4.3. No concerns regarding GE’s minority shareholding in AerCap

(47) As a result of the Transaction, there will be a link, via GE’s minority shareholding in AerCap, between  GE’s activity in engine manufacturing and the  Merged  Entity’s activity in aircraft leasing, as well as a link between GE’s activity in engine manufacturing and the Merged Entity’s activity, through GECAS and SES, in engine leasing. However, these links will not give rise to vertical competition concerns.

(48) As illustrated in Section 2 of this Decision, GE will not acquire control over the Merged Entity as a  result  of  the  Transaction,  in  spite  of  it  holding  a  significant minority shareholding in the Merged Entity post-Transaction. GE’s rationale in the Transaction appears to  be  linked  to  the  possibility  of  monetising  its  participation  in  the Merged Entity over time. Evidence of this has been found in the Parties’ internal documents,80 where clear reference is made to the prospect for GE of obtaining incremental proceeds by fully  exiting  over  time.  Accordingly,  as  the  sector  recovers, GE plans to  exit the  Merged  Entity’s  shareholding  through  a  public  market  sell down.81 Some respondents to the market investigation have shown to have the same understanding  of  the  rationale  of  GE’s  participation  in  AerCap  as  they   have indicated that they expect GE to reduce its participation in AerCap in  several  years’ time.82

(49) As regards the link between GE’s activity in engine manufacturing and the Merged Entity’s  activity  in  aircraft  leasing,  the  Commission  considers  it  unlikely  that  the Merged Entity would engage in any input or customer foreclosure strategy.

(50) As regards input foreclosure, even  if  GE  had  the  ability  to   foreclose  lessors  competing with the Merged Entity by withholding  supplies  of  aircraft  engines  from aircraft airframers,  it  would  lack  the  incentive  to  pursue such  a  strategy, as  its  interest is to sell as many  of its  engines  as  possible.  As  the  Merged  Entity  would  not be able to absorb all the demand  for  GE-powered  aircraft,  GE  would  only  stand  to lose sales of engines if it were to pursue such a strategy. In line with this, the market investigation  has  provided  no  indication  that  GE’s  minority  shareholding  in   the Merged Entity might raise concerns.
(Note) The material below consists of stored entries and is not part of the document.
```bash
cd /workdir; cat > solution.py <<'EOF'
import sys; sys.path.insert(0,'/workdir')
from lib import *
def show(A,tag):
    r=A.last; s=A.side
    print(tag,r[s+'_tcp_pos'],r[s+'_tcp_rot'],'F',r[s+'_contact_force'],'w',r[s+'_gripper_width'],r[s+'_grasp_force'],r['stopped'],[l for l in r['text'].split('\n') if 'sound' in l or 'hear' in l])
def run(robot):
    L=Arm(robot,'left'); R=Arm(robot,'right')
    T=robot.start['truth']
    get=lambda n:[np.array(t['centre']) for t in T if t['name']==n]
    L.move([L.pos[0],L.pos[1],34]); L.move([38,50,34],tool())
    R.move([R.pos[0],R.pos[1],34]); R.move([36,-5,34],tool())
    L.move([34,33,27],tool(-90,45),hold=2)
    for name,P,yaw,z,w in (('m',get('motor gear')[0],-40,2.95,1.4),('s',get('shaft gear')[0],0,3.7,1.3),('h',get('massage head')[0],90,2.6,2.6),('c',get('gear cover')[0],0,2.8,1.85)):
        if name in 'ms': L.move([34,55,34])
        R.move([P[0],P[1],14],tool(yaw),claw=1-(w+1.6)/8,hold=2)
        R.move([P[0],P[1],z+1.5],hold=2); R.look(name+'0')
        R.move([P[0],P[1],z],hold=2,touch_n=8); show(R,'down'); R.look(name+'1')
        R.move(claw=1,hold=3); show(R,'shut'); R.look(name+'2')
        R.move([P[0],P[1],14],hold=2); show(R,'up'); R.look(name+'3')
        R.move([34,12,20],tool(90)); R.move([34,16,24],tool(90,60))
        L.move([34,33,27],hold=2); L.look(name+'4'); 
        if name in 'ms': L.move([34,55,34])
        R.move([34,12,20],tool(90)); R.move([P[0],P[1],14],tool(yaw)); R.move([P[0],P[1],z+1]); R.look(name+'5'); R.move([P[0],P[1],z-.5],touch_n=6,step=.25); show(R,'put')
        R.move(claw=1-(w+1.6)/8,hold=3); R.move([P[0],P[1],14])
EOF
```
(51) Some respondents pointed to  the  possibility  that  GE  might  favour  the  Merged  Entity, by for instance granting greater  discounts  on  GE  engines  than  other  lessors.83 However, the majority of the respondents who have expressed a view have raised no concern,84 with  some  confirming  that,  as  a  result  of  the  Transaction,  the  Merged Entity will have a mixed portfolio of aircraft with different engines.85

(52) As regards customer foreclosure, by lacking control over the Merged Entity, GE would  lack the  ability  of  foreclosing   competing  engine   manufacturers  by  favouring, via  the  Merged  Entity,  GE  engines  through  orders  placed  with  airframers.  This   lack of ability can also be explained by the fact that typically airframers and airlines, not lessors,  drive  engine  purchases’  choices.   Airframers   decide  which  engine   to  certify on an aircraft platform based on their preferences and what they anticipate  airlines’ demand for new aircraft will  be.  If  airframers  certify  more  than  one  engine,  then  airlines choose which engine they want on their aircraft.86 This was confirmed by the market investigation.87

(53) Moreover, even if it had the ability to favour GE’s engines by placing orders for GE- powered  aircraft  with  airframers,  the  Merged  Entity  would  lack  the  incentive  to  do so. Lessors order aircraft that they expect they will be able to lease to airlines. Their  interest  is  to   satisfy  airlines’  demand  for  the   combinations   of  aircraft  and  engines that airlines desire. The Merged Entity’s interest will therefore be to have a mixed portfolio of aircraft powered by different engines so as to be able  to  address  that demand. Moreover, the Merged Entity’s shareholders other than GE would  have  no interest in favouring orders for GE-powered aircraft and therefore  would  not  agree  to such  a  strategy. As  indicated  in  the  preceding  paragraph,  the   market  investigation  has  provided  no  indication  that  GE’s  minority  shareholding  in  the  Merged   Entity might  raise concerns.  The  majority  of  the  respondents  who  have  expressed  a  view did not  raise  any  concern.88  An  industry  association  has  also  indicated  that  it  does not expect the Merged Entity to favour GE’s engines.89

(54) With respect to  the  possible  link  between  GE’s  activity  in  engine manufacturing and the Merged Entity’s activity in engine leasing, the Commission considers an  input foreclosure strategy whereby GE would favour the Merged Entity to the detriment of competing engine lessors  highly  unlikely.  First,  the  Transaction  does  not  bring  about any  significant  change  in  the  market  structure.  The  link  between  GECAS   and  GE was pre-existing, and, as a result of the Transaction will be severed as GE will no longer exert control over GECAS,  via  AerCap.  Moreover,   as  explained  above, AerCap has a very limited activity in the engine leasing business. Consequently, the increment  brought  about  by  the  Transaction  will  be  negligible  ([0-5%]).   Second, even if GE could in theory decide  to  exclusively  or largely  supply  the  Merged  Entity, GE  will  have  no  interest  and  therefore  incentive  to   foreclose  engine   lessors  other than the Merged Entity. The market investigation has  shown  no  signs  that  pre- Transaction GE engaged in such a foreclosure strategy,  nor  that  the  Transaction  may raise concerns of this type.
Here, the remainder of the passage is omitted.